Aleksey Vodyagin

Personal information
- Full name: Aleksey Alekseyevich Vodyagin (Алексей Алексеевич Водягин)
- Date of birth: 10 January 1925
- Date of death: 21 April 1991 (aged 66)
- Place of death: Moscow, Russian SFSR, Soviet Union

Senior career*
- Years: Team / Apps / (Gls)
- 1945: CDKA Moscow
- 1946: Burevestnik Moscow
- 1947–1953: CDKA Moscow
- 1953–1954: Dynamo Moscow
- 1955: Krylia Sovetov Samara

Managerial career
- 1977–1989: Dinamo Moscow Football School

= Aleksey Vodyagin =

Russian footballer and coach

Aleksey Alekseyevich Vodyagin (Алексей Алексеевич Водягин; 10 January 1925 – 21 April 1991) was a Russian footballer and coach.

In 1945, he began his playing career at the club CDKA Moscow, but was unable to break into the first team and next year he moved to second division team Burevestnik Moscow.
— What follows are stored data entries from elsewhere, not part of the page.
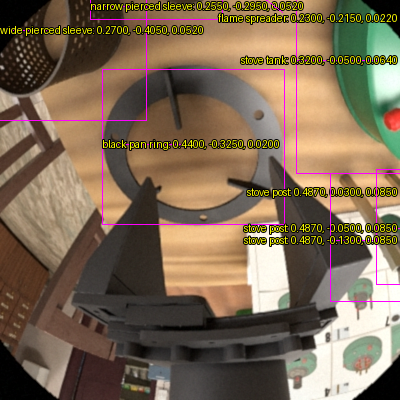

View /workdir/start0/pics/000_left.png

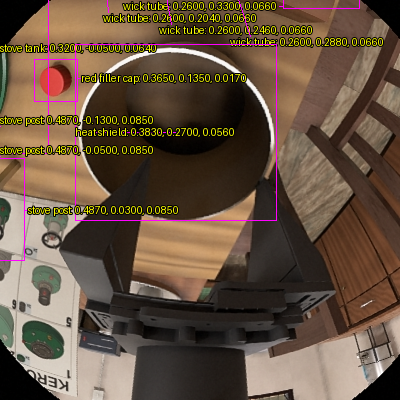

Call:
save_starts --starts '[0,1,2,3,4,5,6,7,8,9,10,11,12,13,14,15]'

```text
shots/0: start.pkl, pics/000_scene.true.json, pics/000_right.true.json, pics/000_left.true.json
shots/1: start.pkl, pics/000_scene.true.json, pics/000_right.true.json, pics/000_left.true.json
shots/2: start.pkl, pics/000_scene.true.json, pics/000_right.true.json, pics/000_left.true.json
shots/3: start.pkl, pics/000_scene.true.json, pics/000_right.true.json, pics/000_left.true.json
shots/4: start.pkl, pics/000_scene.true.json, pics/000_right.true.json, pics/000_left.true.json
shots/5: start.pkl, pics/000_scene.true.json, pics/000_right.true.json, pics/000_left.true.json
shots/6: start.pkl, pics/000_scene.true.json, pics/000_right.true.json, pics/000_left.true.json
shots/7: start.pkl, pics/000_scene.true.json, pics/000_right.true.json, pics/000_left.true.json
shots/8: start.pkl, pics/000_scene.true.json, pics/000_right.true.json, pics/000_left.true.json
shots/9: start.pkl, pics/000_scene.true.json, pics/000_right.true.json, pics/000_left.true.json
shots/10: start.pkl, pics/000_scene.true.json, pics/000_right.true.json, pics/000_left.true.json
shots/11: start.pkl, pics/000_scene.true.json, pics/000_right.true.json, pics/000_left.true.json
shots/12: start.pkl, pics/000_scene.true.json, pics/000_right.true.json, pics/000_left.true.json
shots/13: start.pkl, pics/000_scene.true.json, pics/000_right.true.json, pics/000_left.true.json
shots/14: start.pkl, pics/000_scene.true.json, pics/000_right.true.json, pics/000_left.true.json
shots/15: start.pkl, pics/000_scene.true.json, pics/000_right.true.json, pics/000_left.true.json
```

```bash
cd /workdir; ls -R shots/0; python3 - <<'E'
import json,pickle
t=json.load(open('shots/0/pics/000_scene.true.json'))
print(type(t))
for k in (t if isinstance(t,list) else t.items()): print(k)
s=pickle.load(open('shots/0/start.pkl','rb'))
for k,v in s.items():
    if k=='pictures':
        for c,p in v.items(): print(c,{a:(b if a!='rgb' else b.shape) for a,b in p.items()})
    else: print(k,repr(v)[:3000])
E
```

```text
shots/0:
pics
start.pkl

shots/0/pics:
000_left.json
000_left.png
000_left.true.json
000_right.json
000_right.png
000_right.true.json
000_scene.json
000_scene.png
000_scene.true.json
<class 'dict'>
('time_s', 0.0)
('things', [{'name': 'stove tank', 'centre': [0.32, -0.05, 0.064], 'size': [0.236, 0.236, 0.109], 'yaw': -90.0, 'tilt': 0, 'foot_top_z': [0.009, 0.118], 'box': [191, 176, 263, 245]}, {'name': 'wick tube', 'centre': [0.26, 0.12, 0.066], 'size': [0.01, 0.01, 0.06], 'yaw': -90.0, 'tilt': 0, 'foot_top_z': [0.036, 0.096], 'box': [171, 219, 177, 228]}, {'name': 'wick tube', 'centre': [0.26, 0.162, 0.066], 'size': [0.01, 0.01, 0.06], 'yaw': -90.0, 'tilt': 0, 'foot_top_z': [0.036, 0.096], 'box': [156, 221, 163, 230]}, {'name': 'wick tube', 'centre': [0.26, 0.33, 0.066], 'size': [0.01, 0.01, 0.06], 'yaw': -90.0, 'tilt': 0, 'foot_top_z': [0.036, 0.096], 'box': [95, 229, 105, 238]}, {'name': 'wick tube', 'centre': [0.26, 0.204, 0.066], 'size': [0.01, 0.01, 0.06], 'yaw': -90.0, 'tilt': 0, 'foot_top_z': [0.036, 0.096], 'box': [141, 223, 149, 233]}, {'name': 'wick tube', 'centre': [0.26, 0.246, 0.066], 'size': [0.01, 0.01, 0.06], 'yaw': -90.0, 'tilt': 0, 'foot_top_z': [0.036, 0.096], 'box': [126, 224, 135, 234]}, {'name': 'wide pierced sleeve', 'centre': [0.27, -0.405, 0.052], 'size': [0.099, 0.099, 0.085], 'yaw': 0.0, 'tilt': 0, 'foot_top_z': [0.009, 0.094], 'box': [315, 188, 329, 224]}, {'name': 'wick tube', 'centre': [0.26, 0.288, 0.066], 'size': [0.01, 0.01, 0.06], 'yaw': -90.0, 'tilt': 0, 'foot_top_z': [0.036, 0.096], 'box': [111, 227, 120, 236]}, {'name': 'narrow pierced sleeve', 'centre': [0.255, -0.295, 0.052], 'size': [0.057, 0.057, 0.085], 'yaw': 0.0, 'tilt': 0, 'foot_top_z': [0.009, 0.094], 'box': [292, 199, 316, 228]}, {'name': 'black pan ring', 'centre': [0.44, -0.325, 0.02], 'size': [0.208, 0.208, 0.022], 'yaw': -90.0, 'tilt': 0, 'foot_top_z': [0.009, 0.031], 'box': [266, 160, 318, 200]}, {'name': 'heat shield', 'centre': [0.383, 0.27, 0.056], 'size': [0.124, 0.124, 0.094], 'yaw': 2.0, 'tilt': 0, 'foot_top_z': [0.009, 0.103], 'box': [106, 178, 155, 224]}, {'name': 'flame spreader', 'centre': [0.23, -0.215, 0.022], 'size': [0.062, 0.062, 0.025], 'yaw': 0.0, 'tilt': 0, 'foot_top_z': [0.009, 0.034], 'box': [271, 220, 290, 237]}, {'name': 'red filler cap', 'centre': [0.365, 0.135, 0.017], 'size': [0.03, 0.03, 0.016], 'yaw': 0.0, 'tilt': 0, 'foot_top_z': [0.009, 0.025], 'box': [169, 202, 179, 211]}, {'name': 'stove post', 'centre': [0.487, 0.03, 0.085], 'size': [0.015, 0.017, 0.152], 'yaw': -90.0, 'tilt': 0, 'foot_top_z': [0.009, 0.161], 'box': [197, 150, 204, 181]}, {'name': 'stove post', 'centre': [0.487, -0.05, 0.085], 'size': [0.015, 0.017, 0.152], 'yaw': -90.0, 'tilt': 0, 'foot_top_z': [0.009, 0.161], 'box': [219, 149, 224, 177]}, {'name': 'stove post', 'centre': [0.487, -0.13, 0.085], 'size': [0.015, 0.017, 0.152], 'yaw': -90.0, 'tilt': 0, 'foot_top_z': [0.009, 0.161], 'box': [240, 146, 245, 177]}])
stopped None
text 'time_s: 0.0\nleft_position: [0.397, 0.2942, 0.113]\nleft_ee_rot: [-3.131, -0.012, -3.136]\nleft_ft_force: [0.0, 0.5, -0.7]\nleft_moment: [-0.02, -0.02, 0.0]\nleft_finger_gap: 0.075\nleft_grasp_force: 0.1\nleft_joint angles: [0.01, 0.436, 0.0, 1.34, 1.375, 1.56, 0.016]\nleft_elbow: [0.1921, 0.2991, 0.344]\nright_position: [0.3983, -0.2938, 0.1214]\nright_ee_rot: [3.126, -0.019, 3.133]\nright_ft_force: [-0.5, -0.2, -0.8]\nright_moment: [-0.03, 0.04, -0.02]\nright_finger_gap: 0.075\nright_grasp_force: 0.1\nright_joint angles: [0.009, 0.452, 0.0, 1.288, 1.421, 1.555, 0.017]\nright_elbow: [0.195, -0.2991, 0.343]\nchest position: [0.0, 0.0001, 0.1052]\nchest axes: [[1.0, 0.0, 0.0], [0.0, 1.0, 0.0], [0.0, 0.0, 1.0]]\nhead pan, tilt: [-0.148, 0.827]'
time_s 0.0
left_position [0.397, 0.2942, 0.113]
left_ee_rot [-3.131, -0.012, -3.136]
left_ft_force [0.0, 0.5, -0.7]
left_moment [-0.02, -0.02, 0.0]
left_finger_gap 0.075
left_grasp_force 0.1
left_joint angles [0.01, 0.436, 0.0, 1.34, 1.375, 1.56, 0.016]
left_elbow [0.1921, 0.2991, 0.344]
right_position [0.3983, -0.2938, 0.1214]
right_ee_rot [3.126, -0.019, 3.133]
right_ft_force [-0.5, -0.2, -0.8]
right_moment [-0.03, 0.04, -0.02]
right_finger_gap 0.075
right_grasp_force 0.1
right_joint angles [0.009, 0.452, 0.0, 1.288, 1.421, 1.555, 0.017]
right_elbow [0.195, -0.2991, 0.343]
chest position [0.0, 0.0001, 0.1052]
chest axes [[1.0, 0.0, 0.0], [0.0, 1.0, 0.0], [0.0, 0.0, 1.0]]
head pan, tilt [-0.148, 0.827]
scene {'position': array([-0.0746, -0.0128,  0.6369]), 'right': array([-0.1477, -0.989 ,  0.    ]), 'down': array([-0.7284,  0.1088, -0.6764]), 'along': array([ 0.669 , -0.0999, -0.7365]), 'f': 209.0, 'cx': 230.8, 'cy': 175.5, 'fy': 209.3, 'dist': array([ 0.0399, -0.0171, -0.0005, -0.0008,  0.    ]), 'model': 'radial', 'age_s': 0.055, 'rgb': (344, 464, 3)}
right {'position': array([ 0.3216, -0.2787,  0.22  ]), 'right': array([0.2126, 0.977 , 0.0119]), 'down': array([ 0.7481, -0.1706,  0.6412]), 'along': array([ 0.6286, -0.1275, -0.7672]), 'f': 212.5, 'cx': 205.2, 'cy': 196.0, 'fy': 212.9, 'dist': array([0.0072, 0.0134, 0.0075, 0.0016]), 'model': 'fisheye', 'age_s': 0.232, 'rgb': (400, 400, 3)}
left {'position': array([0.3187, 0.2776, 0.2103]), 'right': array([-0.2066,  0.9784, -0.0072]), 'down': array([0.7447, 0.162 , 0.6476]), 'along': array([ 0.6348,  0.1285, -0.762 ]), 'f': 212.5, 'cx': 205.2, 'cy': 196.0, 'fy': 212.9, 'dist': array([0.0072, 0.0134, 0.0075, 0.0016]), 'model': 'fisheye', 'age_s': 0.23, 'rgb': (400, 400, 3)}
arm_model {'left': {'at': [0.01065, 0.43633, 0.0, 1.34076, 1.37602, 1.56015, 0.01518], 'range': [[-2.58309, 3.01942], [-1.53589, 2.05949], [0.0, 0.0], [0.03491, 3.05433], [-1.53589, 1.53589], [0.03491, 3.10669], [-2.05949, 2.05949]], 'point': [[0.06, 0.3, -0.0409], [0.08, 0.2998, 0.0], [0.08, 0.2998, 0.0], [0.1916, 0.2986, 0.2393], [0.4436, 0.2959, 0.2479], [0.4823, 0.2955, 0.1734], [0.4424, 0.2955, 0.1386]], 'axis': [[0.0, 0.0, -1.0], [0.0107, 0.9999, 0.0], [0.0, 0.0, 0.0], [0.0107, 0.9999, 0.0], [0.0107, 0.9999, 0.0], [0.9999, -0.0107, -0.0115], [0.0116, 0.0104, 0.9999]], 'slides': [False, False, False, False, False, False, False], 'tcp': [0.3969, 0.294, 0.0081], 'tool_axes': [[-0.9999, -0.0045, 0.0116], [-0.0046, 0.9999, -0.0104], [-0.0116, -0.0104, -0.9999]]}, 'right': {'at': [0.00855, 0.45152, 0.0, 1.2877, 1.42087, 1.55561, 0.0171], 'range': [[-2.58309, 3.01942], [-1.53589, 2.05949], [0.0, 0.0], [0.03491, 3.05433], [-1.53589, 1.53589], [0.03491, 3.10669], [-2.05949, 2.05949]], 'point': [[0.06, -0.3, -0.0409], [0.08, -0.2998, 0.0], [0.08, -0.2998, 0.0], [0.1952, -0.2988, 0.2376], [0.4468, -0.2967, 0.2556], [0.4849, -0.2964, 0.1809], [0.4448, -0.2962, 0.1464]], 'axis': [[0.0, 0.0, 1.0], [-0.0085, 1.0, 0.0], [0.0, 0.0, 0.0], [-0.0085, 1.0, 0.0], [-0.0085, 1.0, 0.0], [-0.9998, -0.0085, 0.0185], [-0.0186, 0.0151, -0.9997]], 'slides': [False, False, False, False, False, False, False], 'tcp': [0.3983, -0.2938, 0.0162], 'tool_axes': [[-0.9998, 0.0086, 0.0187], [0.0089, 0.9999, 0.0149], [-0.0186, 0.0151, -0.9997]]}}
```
Before the start of the season in 1947 however, he returned to CDKA and played there until 1953 when he moved to FC Dynamo Moscow. In 1955, he ended his playing career at the club FC Krylia Sovetov Samara. He was the winner of the USSR Cup in 1948, 1951 and 1953.

After retiring, he became a football coach from 1956 and in the years 1977-1989 served as a coach in Dinamo Moscow Football School. He died in Moscow on 21 April 1991.